Where do we go from here

It’s been an amazing couple of days.  Thanks to leaks of government documents and the hard work of some reporters, we’ve learned that the government has been collecting data on our telephone calls—three billion phone calls a day—and essentially watching from inside our computers while we work on the Internet.  Government officials say this is for our own protection, that it’s a good way for them to gather information that can prevent terrorist attacks.  The programs began while George W. Bush was president, and have continued under Barack Obama.

I’ve tried to get my head wrapped around the rapid-fire revelations of the government’s massive system of spying on its citizens; not a rogue operation, but a system pursued by the administration and authorized by Congress and the special Foreign Surveillance Intelligence Courts.  I see that the stories are falling off of the front pages, but we need to fight becoming complacent about this Patriot-(Act)-ic intrusion into our privacy.

On Wednesday news broke of a secret order to Verizon forcing it to turn over metadata of all of its customers calls…we think this includes business, residential and cellular, and we think there are probably similar orders for other telephone providers, but the orders themselves are so secret that the companies can’t acknowledge if it exists.  On Thursday we learned that the government has been tapping directly into the central servers of the major Internet companies to access emails, pictures and videos, etc.  Late Thursday night government officials confirmed the program but insisted it is targeted only at people outside of the United States.  They even claimed that the programs have succeeded in stopping terrorist attacks, although that claim seems dubious.

By Friday the president himself tried to assure American citizens that these programs were for their own good and that we have nothing to fear.  He said, “It’s important to recognize that you can’t have 100 percent security and also then have 100 percent privacy and zero inconvenience.

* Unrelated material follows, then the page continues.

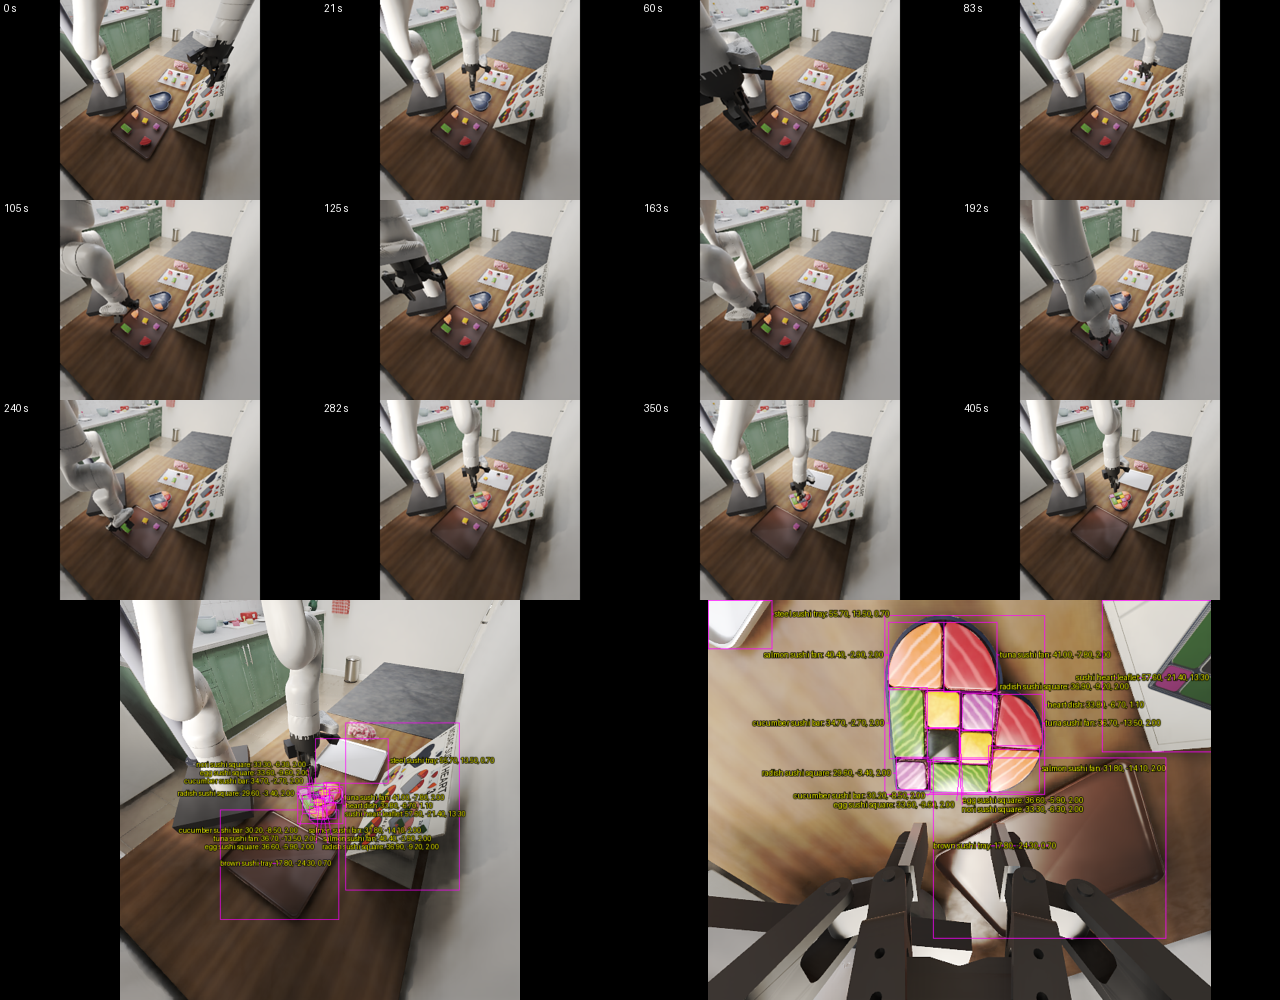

We’re going to have to make some choices as a society. And what I can say is that in evaluating these programs, they make a difference in our capacity to anticipate and prevent possible terrorist activity.”

Really? Well, that’s a load off of my mind; thanks for clearing that up for me, B.

I wrote earlier this week, “We cannot be such a craven and cowardly people that we’re willing to let our government spy on us constantly and record our activities and our associations in the name of protecting us from terrorist threats.  If that’s true, then not only have the terrorists already won but the American example of an open and free society is lost.  What the hell would the Founding Fathers think of us if they knew we were willing to abandon our liberty to a government that assured us it is only looking over our shoulders and listening to our phone calls for our own good?”

Only the ignorant or the naïve have ever expected total security in this world, or absolute liberty and privacy.  That’s not the world we live in.  There are crazy religious extremists who are killing innocent people out of a deluded belief that they are doing God’s will, and nothing more than common sense is needed to know that we have to take reasonable measures to protect ourselves from them.  (There are crazy religious extremists who trying to turn our country into a theocracy of their own denomination out of a deluded belief that that is God’s will, and we need to step up and stop that attack, too.)  I have no doubt that these programs have some positive effect when it comes to gathering valuable information against potential terrorists; what I object to is that these effective programs are targeted at all Americans. Jack Shafer put it well: it’s not that I object to the government pursuing terrorists and suspected terrorists…

What’s breathtaking about these two government surveillance programs that the Guardian and the Washington Post have revealed is that they’re vast collections of data about hundreds of millions of people suspected of no wrongdoing and not part of any civil action.

And, “Ultimately, it will be about the government’s pursuit of all the digital breadcrumbs we produce as necessary by-products of day-to-day life—and phone records and Web data are just a small part.

Bank records, credit history, travel records, credit card records, EZPass data, GPS phone data, license-plate reader databases, Social Security and Internal Revenue Service records, facial-recognition databases at the Department of Motor Vehicles and elsewhere, even 7-Eleven surveillance videos comprise information lodes that are of equal or greater value to the national security establishment than phone and Web files. It doesn’t sound paranoid to conclude that the government has reused, or will reuse, the interpretation of the Patriot Act that it presented to the secret FISA court in its phone record and Prism data requests to grab these other data troves.

Warning: slippery slope ahead…

UPDATE: A short time after I posted I ran across this: the NSA suggested to the Bush White House that the government needed to reconsider how it could effectively spy on people in the Digital Age, although it promised to (of course) obey the law and respect the Fourth Amendment to the Constitution. Well, yeah…

There are also a couple of pertinent new tweets worth a look over there on the rail, too.

Anger is an appropriate response when Big Brother goes too far‏

Some bullet-pointed thoughts while trying to digest the news that the government has apparently been logging all of my phone calls for years now…all of yours, too and reading my email and thumbing through my pictures and videos.  And yours, too.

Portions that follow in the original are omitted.